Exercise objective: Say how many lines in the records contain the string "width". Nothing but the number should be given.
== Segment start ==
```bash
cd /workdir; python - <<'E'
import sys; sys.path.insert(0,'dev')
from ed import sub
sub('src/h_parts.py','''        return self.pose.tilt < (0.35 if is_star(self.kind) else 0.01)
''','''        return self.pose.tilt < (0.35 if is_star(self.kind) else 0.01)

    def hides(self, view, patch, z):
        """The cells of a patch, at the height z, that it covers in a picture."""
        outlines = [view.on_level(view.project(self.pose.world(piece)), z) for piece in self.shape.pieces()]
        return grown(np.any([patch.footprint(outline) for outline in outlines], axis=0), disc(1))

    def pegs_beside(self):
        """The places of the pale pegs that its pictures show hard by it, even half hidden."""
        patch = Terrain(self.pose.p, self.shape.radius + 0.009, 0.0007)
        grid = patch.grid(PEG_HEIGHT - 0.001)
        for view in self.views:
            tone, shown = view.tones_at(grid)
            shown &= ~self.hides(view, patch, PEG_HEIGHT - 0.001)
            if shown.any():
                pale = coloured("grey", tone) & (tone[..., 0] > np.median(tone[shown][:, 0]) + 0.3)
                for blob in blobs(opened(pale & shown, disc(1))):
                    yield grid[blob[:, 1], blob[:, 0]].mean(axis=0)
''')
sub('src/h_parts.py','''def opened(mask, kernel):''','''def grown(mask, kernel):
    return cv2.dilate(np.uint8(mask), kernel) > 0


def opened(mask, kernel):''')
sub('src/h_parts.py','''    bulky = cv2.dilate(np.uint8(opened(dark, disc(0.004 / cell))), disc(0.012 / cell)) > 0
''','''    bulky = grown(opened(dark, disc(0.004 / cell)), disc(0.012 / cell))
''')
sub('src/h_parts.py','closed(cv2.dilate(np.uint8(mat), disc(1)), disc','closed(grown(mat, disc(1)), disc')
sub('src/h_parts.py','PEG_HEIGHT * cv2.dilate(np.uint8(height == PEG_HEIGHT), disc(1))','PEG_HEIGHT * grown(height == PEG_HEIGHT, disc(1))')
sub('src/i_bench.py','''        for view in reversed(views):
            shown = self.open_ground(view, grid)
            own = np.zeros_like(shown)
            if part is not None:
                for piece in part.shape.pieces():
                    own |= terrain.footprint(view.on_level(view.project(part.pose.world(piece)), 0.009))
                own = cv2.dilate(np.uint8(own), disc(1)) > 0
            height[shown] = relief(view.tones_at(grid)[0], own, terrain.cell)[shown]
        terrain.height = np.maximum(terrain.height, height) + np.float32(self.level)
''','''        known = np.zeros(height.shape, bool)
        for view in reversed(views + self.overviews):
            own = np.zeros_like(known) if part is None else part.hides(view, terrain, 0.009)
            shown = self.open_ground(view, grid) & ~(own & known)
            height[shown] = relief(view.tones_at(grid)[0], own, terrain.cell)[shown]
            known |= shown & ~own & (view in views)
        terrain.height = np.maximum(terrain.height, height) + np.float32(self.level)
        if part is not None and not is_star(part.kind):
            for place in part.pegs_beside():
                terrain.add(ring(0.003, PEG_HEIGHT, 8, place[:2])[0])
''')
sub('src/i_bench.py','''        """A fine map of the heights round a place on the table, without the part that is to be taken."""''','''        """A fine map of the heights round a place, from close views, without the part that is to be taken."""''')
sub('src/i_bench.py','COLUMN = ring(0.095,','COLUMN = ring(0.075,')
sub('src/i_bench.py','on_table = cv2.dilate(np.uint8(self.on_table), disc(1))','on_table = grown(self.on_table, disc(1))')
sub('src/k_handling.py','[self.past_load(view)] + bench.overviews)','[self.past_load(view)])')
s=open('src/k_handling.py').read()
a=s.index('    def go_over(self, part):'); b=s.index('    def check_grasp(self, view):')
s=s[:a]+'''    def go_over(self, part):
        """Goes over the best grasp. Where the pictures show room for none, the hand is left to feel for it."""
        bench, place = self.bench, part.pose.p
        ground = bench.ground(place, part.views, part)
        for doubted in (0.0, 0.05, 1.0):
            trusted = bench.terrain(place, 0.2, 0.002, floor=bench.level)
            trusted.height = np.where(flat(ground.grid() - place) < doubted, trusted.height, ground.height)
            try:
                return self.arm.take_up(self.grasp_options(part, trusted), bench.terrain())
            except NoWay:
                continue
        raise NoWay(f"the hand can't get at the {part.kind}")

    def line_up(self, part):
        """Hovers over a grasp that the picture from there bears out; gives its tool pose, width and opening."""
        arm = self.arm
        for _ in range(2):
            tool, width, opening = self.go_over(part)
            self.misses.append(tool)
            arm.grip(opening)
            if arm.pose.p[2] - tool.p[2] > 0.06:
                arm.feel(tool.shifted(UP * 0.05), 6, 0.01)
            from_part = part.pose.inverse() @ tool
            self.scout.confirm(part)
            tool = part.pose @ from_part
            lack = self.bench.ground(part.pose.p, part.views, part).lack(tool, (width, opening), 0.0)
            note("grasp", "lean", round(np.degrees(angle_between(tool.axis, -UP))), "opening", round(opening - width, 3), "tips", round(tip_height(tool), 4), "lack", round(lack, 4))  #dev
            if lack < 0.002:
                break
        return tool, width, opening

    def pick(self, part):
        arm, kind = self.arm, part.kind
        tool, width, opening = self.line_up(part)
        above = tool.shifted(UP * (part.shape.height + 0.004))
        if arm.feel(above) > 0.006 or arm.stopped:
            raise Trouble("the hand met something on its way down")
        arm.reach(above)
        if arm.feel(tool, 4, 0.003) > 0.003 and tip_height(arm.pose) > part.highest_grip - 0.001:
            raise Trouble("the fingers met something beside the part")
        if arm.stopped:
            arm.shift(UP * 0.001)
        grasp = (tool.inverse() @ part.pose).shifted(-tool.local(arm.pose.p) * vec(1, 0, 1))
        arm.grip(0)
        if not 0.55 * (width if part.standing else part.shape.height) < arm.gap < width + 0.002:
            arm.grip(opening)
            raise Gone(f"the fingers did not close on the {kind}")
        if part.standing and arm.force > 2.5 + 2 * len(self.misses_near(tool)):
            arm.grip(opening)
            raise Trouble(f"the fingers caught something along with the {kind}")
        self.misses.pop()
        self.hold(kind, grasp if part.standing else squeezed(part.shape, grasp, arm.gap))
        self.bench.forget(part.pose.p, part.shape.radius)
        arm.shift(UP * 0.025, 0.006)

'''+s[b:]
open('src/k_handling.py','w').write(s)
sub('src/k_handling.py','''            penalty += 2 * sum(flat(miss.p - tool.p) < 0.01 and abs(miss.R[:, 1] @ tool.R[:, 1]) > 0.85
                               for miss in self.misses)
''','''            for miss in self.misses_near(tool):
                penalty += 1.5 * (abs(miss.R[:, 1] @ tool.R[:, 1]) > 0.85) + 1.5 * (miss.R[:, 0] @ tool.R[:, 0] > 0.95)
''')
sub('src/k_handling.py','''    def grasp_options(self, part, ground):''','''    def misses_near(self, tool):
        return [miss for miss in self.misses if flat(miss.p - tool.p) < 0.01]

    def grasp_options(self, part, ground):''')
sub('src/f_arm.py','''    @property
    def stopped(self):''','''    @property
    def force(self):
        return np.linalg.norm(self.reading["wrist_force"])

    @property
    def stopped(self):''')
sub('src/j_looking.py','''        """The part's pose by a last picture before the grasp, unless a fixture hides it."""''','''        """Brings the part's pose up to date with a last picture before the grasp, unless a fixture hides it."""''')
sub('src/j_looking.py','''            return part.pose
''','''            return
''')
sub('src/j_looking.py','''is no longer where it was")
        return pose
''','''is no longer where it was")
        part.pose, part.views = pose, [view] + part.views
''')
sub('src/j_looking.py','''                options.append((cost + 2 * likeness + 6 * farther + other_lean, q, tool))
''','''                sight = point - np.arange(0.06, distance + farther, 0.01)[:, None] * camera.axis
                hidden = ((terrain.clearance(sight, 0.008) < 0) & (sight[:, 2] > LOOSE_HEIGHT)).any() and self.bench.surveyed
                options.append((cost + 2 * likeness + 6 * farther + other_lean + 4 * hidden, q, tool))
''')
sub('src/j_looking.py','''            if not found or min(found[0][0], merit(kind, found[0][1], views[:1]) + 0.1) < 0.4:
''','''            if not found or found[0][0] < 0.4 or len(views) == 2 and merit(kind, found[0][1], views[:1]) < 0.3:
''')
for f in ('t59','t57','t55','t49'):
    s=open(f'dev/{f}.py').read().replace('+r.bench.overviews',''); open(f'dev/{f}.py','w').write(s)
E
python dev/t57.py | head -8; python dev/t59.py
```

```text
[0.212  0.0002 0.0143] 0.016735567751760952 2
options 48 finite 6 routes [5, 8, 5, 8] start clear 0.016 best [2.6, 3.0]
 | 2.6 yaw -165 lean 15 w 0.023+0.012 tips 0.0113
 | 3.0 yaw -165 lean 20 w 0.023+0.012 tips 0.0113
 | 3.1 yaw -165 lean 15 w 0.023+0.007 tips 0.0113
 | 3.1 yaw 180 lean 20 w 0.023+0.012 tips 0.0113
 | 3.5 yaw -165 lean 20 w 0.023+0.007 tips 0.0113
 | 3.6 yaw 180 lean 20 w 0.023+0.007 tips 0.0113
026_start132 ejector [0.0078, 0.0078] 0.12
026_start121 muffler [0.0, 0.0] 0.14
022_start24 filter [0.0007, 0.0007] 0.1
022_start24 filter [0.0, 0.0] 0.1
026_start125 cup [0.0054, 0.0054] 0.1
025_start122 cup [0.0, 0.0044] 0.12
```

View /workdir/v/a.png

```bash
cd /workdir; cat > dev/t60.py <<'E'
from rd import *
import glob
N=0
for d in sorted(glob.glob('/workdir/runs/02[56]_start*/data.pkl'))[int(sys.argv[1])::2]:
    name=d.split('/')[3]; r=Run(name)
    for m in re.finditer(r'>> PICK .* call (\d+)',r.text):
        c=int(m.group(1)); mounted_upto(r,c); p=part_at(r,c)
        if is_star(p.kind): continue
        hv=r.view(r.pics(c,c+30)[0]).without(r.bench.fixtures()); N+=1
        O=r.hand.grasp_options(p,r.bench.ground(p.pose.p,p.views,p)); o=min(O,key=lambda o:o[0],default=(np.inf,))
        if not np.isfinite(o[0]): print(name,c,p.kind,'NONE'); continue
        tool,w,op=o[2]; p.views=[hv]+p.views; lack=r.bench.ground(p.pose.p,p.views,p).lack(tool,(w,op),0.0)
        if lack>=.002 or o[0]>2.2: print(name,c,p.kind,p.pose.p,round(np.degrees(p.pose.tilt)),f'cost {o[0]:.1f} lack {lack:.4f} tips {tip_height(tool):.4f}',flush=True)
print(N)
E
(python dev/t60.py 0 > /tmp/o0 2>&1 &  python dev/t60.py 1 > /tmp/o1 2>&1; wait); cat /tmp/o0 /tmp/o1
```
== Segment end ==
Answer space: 7